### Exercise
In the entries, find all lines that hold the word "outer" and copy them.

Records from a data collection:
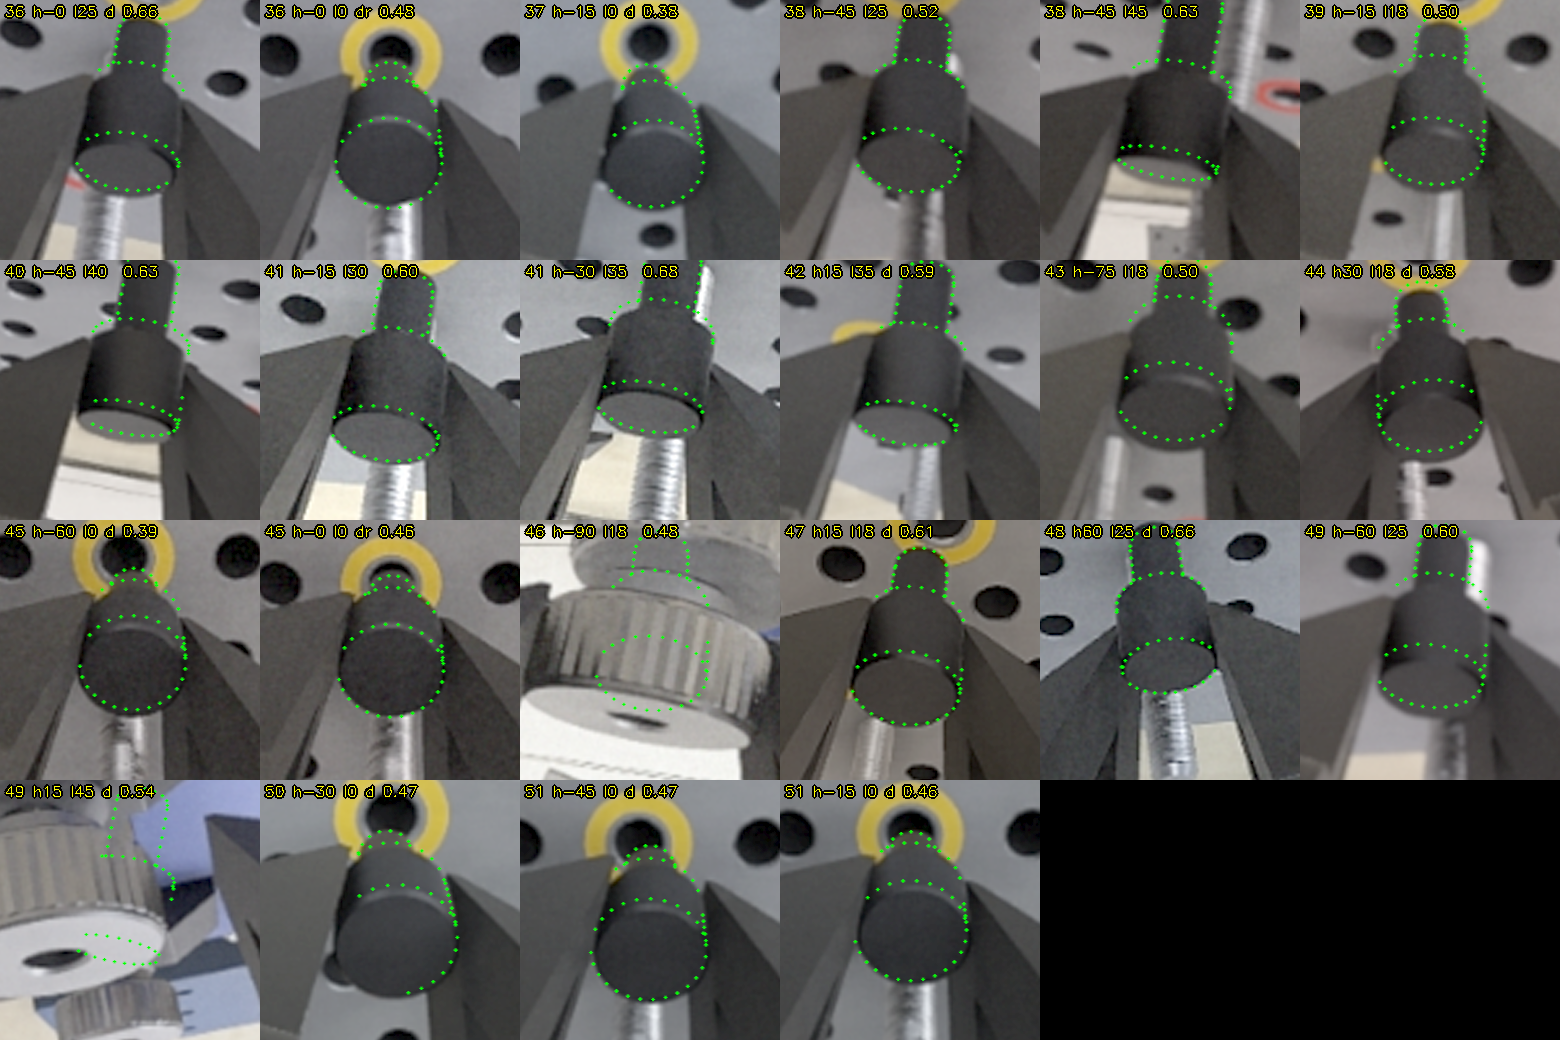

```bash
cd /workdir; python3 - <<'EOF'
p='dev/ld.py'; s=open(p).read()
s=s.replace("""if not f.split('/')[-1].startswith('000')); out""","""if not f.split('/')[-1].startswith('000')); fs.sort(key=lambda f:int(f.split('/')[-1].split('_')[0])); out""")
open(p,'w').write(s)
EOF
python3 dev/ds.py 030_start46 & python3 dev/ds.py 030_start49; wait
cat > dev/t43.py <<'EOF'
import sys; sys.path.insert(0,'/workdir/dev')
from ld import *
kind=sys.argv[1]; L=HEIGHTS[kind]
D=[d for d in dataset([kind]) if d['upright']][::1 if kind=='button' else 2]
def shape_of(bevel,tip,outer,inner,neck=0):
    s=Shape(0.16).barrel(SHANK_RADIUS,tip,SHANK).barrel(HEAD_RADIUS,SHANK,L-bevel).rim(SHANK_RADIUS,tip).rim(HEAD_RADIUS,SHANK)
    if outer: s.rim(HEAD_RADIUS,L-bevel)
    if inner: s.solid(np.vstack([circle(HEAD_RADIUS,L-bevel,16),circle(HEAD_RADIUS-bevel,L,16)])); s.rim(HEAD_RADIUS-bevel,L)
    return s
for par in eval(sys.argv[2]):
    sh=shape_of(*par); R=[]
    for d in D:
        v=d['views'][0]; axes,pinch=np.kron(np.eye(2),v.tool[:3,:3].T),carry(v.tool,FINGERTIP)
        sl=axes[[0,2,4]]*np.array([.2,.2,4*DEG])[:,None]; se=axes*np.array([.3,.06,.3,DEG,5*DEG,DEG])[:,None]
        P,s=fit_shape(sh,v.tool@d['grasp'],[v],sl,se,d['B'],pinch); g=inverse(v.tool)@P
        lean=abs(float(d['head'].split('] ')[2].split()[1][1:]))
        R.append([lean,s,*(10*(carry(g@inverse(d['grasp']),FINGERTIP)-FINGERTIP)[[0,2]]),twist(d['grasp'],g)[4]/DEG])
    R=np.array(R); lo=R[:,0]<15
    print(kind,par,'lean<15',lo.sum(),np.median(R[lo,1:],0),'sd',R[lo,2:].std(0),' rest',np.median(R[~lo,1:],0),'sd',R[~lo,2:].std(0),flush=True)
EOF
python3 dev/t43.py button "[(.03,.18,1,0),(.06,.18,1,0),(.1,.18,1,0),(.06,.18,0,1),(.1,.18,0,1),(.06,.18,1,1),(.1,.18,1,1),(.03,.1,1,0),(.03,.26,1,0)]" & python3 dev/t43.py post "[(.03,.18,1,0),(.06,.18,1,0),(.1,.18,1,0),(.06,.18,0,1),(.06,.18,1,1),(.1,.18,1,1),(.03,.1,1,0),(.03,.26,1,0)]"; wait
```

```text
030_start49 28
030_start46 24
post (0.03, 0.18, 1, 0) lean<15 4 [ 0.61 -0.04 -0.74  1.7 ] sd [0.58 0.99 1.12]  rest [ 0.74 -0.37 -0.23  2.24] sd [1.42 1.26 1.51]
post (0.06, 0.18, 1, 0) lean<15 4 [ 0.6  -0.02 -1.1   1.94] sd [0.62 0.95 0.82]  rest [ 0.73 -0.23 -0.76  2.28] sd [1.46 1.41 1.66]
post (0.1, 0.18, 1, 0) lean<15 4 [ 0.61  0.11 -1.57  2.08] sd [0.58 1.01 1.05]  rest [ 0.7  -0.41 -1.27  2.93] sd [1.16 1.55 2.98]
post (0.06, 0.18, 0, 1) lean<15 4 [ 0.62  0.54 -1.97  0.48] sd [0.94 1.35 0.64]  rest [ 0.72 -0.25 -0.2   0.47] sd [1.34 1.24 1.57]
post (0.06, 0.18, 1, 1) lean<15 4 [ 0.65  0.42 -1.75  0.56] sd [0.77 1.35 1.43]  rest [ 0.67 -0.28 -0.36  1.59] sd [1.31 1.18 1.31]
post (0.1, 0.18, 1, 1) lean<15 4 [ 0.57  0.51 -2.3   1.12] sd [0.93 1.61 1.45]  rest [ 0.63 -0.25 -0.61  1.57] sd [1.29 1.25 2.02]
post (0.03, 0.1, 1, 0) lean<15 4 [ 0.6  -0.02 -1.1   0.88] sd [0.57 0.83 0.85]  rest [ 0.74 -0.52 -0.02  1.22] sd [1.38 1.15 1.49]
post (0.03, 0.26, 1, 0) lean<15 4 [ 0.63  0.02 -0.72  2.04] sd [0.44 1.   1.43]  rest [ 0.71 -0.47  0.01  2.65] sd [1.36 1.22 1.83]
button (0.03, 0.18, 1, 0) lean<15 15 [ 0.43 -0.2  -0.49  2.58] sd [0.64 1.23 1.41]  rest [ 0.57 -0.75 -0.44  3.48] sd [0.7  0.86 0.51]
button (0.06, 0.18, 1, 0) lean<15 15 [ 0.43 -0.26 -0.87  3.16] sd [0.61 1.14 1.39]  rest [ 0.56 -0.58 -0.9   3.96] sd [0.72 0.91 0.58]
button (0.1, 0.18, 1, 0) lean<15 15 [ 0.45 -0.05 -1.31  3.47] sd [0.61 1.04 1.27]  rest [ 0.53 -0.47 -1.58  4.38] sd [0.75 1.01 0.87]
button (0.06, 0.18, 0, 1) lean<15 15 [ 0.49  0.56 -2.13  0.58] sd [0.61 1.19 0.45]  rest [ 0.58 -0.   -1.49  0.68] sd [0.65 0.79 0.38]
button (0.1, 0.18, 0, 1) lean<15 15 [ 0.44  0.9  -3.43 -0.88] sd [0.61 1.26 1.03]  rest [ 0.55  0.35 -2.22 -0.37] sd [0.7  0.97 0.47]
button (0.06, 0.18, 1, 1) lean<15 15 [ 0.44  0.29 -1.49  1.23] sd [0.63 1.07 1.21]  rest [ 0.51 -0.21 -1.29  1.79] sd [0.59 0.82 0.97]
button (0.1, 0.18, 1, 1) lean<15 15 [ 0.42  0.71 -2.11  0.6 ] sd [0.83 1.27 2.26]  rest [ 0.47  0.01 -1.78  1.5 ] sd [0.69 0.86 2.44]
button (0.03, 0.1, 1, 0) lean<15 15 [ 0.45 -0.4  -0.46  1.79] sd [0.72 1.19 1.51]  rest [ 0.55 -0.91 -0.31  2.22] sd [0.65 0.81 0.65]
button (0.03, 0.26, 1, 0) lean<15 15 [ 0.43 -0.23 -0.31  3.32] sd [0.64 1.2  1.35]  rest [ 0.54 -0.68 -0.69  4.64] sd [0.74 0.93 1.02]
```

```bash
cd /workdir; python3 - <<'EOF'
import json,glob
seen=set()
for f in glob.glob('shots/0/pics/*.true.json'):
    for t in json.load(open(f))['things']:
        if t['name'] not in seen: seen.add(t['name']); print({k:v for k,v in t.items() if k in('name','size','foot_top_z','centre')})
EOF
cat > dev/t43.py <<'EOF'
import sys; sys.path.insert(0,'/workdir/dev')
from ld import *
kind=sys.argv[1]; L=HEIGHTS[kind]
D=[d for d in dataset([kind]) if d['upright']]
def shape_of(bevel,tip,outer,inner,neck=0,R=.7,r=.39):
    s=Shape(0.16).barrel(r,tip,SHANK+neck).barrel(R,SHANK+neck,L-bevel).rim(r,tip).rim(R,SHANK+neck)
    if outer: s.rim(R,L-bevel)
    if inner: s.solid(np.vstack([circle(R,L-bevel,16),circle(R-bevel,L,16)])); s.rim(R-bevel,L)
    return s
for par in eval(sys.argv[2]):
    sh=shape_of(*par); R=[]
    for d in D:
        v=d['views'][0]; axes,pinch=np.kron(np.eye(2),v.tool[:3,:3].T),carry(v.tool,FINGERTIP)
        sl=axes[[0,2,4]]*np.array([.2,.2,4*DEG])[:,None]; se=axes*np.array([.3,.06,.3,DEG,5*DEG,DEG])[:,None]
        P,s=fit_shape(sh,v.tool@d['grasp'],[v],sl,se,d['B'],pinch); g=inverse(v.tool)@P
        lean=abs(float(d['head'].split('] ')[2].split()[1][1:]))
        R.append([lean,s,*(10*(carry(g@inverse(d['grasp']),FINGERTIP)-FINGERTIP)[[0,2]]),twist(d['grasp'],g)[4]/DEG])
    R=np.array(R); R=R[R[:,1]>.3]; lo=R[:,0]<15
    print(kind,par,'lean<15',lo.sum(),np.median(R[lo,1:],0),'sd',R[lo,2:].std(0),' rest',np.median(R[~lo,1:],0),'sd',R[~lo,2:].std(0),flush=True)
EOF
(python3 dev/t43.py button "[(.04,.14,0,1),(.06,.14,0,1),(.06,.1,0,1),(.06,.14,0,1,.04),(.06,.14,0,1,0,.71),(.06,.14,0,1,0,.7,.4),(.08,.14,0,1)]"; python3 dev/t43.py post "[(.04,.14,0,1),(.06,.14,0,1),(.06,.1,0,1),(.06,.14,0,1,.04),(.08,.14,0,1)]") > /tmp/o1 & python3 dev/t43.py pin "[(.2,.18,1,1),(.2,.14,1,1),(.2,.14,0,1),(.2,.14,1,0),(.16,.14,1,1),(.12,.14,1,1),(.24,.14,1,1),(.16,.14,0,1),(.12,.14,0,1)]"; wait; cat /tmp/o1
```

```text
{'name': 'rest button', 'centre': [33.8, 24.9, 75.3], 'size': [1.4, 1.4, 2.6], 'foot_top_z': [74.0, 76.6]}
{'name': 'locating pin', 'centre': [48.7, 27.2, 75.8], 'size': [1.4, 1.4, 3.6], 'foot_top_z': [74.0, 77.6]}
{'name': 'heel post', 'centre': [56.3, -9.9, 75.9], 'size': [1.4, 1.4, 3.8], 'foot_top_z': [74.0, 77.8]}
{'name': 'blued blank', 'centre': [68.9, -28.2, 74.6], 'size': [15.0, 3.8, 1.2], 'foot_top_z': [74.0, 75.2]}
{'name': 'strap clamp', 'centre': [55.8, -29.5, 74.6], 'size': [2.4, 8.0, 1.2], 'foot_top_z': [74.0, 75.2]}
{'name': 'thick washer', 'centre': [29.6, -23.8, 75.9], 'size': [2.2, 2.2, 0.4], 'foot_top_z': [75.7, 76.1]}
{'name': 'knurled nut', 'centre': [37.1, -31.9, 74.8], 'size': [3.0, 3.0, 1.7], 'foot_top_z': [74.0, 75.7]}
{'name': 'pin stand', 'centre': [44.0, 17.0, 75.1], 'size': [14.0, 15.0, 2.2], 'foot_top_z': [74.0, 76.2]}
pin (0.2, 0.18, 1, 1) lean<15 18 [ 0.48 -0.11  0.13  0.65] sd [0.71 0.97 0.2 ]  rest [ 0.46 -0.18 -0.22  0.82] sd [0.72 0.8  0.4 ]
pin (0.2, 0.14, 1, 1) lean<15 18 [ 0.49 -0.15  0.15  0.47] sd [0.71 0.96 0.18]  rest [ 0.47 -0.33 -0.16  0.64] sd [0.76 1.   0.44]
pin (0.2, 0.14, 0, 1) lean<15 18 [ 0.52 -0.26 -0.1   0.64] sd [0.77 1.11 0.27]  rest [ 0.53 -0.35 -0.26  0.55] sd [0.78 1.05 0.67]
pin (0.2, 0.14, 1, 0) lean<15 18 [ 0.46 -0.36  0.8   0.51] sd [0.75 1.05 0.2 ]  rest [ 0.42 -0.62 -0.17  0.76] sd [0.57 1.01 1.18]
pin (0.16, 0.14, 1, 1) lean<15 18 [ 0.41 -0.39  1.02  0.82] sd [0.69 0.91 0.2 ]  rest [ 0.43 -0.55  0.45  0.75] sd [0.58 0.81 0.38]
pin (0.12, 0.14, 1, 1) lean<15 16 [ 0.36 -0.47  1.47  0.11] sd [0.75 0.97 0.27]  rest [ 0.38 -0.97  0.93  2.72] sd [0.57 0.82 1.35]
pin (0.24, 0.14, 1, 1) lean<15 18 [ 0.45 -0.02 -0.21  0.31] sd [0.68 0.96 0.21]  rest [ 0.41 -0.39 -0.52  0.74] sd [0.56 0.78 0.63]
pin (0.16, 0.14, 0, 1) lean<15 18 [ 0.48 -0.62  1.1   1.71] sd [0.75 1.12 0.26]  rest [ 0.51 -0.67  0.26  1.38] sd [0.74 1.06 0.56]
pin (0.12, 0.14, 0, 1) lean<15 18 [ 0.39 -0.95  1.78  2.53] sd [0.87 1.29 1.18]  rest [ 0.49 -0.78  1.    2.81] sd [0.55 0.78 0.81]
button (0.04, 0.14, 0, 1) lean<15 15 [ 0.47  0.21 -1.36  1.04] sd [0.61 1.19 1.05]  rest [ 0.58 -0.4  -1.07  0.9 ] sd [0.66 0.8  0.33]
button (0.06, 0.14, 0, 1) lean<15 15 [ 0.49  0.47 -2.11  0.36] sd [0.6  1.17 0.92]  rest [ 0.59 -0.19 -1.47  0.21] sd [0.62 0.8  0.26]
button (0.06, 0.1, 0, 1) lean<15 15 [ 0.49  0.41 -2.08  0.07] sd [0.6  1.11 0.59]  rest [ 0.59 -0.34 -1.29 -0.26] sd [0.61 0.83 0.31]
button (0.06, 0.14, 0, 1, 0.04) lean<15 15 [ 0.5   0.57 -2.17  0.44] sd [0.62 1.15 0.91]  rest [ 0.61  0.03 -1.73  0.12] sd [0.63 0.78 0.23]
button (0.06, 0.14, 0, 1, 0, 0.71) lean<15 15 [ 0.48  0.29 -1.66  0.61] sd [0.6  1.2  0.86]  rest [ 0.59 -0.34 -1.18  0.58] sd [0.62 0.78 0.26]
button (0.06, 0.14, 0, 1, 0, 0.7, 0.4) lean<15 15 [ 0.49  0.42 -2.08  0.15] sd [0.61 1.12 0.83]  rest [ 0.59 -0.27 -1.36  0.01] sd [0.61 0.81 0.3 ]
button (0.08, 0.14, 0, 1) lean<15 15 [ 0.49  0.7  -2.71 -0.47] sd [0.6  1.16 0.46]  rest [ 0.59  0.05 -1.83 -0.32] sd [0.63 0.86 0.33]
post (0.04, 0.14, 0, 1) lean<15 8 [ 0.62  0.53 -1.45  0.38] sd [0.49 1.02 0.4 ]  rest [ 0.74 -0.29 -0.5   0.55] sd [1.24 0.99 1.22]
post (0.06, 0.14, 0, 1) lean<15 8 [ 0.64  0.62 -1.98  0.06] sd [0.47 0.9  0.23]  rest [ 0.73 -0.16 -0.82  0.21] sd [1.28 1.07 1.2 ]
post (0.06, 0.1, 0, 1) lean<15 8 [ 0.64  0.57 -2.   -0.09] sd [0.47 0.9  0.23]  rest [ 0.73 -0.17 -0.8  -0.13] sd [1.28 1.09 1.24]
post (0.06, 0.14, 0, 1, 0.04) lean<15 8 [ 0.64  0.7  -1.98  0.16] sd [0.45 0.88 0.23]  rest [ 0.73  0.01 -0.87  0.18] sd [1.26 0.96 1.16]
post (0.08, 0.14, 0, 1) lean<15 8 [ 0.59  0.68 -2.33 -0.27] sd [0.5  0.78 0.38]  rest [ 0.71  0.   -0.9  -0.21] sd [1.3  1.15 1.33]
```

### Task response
def shape_of(bevel,tip,outer,inner,neck=0):
    if outer: s.rim(HEAD_RADIUS,L-bevel)
def shape_of(bevel,tip,outer,inner,neck=0,R=.7,r=.39):
    if outer: s.rim(R,L-bevel)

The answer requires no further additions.